The crypto world was recently shaken by strong criticism from Solana co-founder Anatoly Yakovenko. In a bold statement, the Solana founder slams Bitcoin reserve idea, arguing that altcoin projects holding Bitcoin as a treasury asset is “so dumb.” His comments reignited the debate on how altcoin teams should manage their funds and long-term sustainability.
Why the Solana Founder Slams Bitcoin Reserve Idea
Anatoly Yakovenko took to X (formerly Twitter) to voice his sharp disagreement with a growing trend: altcoin projects converting part of their treasuries into Bitcoin. He questioned the rationale, stating:
“Why would a community want a team to hold BTC on their behalf? Everyone can buy it themselves. Why pay someone else to HODL for you?”
The Solana founder slams Bitcoin reserve idea because he believes it distracts from core development goals. In his view, altcoin projects should instead hold enough stable assets to survive at least 36 months without relying on speculative reserves.
Cardano’s Strategy Sparks Controversy
The criticism was widely interpreted as a response to Cardano founder Charles Hoskinson, who recently proposed converting $100 million in ADA into Bitcoin and other real-world assets. The goal: to build a decentralized reserve that generates yield and sustains the network.

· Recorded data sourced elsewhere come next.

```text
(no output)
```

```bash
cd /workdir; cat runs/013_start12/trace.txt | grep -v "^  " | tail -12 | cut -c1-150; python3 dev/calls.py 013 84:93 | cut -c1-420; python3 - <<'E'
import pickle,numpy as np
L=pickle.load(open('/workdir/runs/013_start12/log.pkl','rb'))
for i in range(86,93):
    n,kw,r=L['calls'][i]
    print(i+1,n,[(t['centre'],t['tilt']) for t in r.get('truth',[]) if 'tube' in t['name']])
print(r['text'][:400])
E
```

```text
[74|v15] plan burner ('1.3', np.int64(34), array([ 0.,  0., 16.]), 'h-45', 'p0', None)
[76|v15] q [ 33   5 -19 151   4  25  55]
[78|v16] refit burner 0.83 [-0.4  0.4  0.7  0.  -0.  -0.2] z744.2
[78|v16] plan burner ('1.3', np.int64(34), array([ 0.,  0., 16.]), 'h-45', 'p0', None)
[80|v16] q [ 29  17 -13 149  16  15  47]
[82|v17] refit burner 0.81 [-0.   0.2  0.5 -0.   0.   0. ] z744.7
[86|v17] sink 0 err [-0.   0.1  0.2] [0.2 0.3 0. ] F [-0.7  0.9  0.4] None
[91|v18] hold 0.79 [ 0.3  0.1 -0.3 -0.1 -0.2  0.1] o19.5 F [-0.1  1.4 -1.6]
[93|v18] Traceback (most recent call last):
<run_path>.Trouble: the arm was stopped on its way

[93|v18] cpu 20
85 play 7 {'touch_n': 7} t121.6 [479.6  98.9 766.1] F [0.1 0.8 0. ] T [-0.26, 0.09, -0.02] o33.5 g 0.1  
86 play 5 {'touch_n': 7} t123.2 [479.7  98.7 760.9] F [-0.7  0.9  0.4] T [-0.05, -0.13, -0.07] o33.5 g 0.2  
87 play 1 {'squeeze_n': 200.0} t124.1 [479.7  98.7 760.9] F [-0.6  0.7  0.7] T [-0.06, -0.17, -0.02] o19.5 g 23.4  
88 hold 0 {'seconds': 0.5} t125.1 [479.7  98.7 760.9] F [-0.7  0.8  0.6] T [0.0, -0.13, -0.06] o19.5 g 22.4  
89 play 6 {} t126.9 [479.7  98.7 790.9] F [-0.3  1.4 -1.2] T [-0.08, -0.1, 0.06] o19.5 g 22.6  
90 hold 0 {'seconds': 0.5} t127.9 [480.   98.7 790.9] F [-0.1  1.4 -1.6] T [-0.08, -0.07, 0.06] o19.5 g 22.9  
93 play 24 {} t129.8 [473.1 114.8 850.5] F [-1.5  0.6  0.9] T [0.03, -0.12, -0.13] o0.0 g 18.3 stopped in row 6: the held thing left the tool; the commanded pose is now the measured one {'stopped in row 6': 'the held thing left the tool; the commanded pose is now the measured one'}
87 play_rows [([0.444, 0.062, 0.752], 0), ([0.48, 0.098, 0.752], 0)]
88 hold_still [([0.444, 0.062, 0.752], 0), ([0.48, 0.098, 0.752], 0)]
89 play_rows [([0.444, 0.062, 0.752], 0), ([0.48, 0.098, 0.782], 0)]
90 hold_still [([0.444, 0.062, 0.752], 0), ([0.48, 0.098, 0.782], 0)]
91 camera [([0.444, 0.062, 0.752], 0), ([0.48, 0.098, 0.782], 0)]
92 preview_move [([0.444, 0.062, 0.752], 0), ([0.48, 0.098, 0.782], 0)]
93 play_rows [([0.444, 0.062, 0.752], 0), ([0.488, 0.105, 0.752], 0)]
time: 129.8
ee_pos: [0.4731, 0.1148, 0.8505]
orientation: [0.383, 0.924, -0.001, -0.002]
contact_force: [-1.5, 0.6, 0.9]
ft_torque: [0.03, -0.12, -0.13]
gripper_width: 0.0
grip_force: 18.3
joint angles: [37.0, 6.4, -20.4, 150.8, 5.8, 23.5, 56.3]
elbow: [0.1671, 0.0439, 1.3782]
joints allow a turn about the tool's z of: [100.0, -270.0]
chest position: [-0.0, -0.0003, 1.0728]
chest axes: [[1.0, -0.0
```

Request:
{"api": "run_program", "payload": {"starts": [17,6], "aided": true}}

This move, however, contrasts sharply with Solana’s philosophy. As the Solana founder slams Bitcoin reserve idea, he argues that relying on external cryptocurrencies like BTC weakens a project’s commitment to its own ecosystem and token.
Altcoin Treasury Strategy: Two Diverging Views

Solana’s View:
- Focus on survival funding.
- Hold USD or stable, low-risk assets.
- Reinvest in development and engineering.
- Avoid speculative reserves like BTC.
Cardano’s View:
- Build an autonomous reserve for long-term growth.
- Use Bitcoin as a digital gold asset.
- Generate passive yield from a mixed treasury model.
The clash shows how deeply divided altcoin leadership is on treasury management. The fact that the Solana founder slams Bitcoin reserve idea reveals a growing tension between development-focused vs. investment-driven treasury philosophies.
Community Reactions and Industry Impact
The debate sparked intense discussion on social media and among blockchain developers. Some agreed with Yakovenko’s practicality, while others defended Cardano’s proactive reserve model.
Critics of the Solana stance argue that holding Bitcoin could stabilize altcoin treasuries during crypto winters. But Yakovenko remains unconvinced, emphasizing sustainability through self-reliance and operational funding.
Final Thoughts: Building on Trust or Speculation?
As the Solana founder slams Bitcoin reserve idea, he invites the broader crypto community to reflect on a fundamental question: Is it wiser to build on your own tech stack and vision – or bet on Bitcoin as a hedge?
With treasury management now a hot topic, altcoin projects may need to rethink how they balance decentralization, growth, and financial discipline.